From 1946, various escapades (Bourgogne, Tuscany, Provence, Flanders, the Sahara, Lapland, Anatolia) got him started on the path of the voyager. Nevertheless, he enrolled at the University of Geneva in the faculty of Letters and Law, indulged an interest in Sanskrit and medieval history, and thought about pursuing a doctorate (which he did not in the end take up) doing a comparative study of Manon Lescaut and Moll Flanders.
His travels all over the world incited him to recount his experiences and adventures, the most famous works being L'Usage du monde and Le Poisson-scorpion. His work is marked by a commitment to report what he sees and feels, shorn of any pretence of omniscience, leading often to an intimacy bordering on the mystical. His journey from Geneva to Japan was in many ways prescient of the great eastward wave of hippies that occurred in the sixties and seventies - slow, meandering progress in a small, iconic car, carefully guarded idiosyncrasy, a rite of passage. Yet, it differs in that the travelogues this journey inspired contain deep reflections on man's intimate nature, written in a style very much aware and appreciative of the traditions and possibilities of the language he uses. (He wrote mainly in French, though he does mention writing a series of travel articles in English for a local journal during his stay in Ceylon.)

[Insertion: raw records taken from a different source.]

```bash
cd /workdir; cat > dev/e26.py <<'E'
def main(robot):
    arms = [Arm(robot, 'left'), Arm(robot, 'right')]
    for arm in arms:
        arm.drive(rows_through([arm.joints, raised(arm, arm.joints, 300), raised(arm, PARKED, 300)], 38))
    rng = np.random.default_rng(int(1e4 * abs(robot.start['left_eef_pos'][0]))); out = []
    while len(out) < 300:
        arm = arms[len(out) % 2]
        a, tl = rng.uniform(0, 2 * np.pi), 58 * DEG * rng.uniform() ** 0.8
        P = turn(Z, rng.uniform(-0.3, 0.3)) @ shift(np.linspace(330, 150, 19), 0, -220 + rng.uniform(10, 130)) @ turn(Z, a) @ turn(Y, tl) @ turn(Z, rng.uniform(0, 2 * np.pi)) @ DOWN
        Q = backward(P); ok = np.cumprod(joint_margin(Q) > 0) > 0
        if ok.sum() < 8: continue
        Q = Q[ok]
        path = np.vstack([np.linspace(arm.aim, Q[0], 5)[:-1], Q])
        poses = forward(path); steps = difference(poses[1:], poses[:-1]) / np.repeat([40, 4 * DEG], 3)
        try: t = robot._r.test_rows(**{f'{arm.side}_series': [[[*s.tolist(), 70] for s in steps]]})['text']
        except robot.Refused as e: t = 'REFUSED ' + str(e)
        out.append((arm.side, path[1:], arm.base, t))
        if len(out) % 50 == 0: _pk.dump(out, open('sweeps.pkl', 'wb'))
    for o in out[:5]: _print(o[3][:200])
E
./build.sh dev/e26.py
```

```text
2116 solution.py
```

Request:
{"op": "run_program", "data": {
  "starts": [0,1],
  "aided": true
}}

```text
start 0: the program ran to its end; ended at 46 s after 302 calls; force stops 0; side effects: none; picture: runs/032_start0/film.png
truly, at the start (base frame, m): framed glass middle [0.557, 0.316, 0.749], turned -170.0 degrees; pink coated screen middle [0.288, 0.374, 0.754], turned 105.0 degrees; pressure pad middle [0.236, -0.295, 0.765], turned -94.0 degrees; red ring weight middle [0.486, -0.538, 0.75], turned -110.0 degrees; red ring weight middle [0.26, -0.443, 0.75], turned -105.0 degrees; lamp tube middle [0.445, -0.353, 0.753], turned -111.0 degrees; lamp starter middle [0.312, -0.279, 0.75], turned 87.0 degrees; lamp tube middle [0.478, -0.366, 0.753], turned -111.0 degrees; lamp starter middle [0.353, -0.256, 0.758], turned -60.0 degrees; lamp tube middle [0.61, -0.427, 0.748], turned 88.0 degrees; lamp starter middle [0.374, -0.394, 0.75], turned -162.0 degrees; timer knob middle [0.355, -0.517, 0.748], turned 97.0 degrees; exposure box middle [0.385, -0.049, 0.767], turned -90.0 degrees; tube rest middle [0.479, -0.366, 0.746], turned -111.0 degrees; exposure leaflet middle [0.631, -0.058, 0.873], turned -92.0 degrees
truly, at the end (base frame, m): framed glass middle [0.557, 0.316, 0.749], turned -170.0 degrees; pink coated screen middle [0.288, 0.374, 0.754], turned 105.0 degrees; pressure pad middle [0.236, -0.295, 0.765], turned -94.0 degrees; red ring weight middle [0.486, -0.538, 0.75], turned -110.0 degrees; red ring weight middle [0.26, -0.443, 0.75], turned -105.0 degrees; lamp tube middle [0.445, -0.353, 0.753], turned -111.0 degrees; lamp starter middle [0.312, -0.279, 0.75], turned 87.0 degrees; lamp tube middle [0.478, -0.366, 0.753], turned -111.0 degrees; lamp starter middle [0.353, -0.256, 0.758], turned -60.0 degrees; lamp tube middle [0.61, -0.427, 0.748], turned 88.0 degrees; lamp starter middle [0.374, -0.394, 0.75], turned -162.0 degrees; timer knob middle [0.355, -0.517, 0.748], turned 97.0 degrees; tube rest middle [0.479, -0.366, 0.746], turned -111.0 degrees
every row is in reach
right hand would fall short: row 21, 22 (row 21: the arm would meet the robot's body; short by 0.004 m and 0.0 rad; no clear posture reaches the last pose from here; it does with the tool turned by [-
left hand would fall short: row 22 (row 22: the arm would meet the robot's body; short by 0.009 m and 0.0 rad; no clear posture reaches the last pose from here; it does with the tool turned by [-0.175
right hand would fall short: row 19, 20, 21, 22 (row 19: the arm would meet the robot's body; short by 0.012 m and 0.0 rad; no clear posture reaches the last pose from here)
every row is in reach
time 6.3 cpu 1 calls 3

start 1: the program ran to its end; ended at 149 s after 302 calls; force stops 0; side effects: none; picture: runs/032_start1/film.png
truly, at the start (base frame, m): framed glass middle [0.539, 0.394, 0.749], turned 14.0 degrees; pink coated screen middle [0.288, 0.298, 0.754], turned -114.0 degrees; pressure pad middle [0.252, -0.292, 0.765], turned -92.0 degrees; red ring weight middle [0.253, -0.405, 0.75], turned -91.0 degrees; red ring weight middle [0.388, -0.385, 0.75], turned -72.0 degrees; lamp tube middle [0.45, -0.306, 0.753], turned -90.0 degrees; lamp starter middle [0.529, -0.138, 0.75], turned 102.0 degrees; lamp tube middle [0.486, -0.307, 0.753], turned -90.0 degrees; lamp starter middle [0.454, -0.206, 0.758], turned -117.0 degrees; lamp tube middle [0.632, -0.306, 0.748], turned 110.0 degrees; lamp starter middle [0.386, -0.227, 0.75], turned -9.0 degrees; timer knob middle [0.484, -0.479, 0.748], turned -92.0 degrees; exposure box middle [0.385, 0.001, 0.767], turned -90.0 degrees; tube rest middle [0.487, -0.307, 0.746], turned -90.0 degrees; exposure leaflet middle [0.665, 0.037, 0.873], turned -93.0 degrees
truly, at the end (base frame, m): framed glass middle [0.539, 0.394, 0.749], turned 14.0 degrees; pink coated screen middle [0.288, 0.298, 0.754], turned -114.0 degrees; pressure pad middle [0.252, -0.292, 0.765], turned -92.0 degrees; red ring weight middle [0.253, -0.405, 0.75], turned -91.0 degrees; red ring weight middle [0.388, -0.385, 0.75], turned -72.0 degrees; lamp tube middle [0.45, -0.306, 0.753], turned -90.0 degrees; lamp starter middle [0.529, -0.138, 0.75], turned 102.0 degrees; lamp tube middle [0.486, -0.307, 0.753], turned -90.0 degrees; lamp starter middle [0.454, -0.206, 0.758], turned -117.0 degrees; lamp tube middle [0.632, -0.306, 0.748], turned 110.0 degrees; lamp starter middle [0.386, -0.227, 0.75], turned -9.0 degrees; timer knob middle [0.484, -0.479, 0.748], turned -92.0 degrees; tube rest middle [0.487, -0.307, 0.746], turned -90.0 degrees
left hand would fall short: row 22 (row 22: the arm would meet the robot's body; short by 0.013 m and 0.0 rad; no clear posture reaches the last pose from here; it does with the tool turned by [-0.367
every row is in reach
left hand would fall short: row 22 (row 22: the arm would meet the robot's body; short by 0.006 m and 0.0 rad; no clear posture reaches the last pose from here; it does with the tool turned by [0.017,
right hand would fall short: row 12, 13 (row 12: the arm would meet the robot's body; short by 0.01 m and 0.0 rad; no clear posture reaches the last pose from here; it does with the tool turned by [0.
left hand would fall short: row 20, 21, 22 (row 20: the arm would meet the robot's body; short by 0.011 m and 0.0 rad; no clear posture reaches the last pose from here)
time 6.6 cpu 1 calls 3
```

"To reach the heart of this man, one must return to the slim volume that contains all his poems," wrote Bertial Galand, Bouvier's editor. The work in question is Le dehors et le dedans, a collection of texts written for the most part on the road and published for the first time in 1982. This is the only book of poetry by Bouvier, who nevertheless said in an interview, "Poetry is more necessary to me than prose because it is extremely direct, brutal - full-contact!"
At the end of the 1950s, the World Health Organisation asked him to find images on the eye and its diseases. Thus Bouvier discovered, "through the chances of life", his profession of "image searcher," which perhaps appealed to him because "images, like music, speak a universal language," as suggested by Pierre Starobinski in his preface to Le Corps, miroir du Monde - voyage dans le musée imaginaire de Nicolas Bouvier. Another posthumous work, Entre errance et éternité, offers a poetic look at the mountains of the world. The iconographer commented on some of his finds in a series of articles for Le Temps stratégique, collected together as Histoires d'une image.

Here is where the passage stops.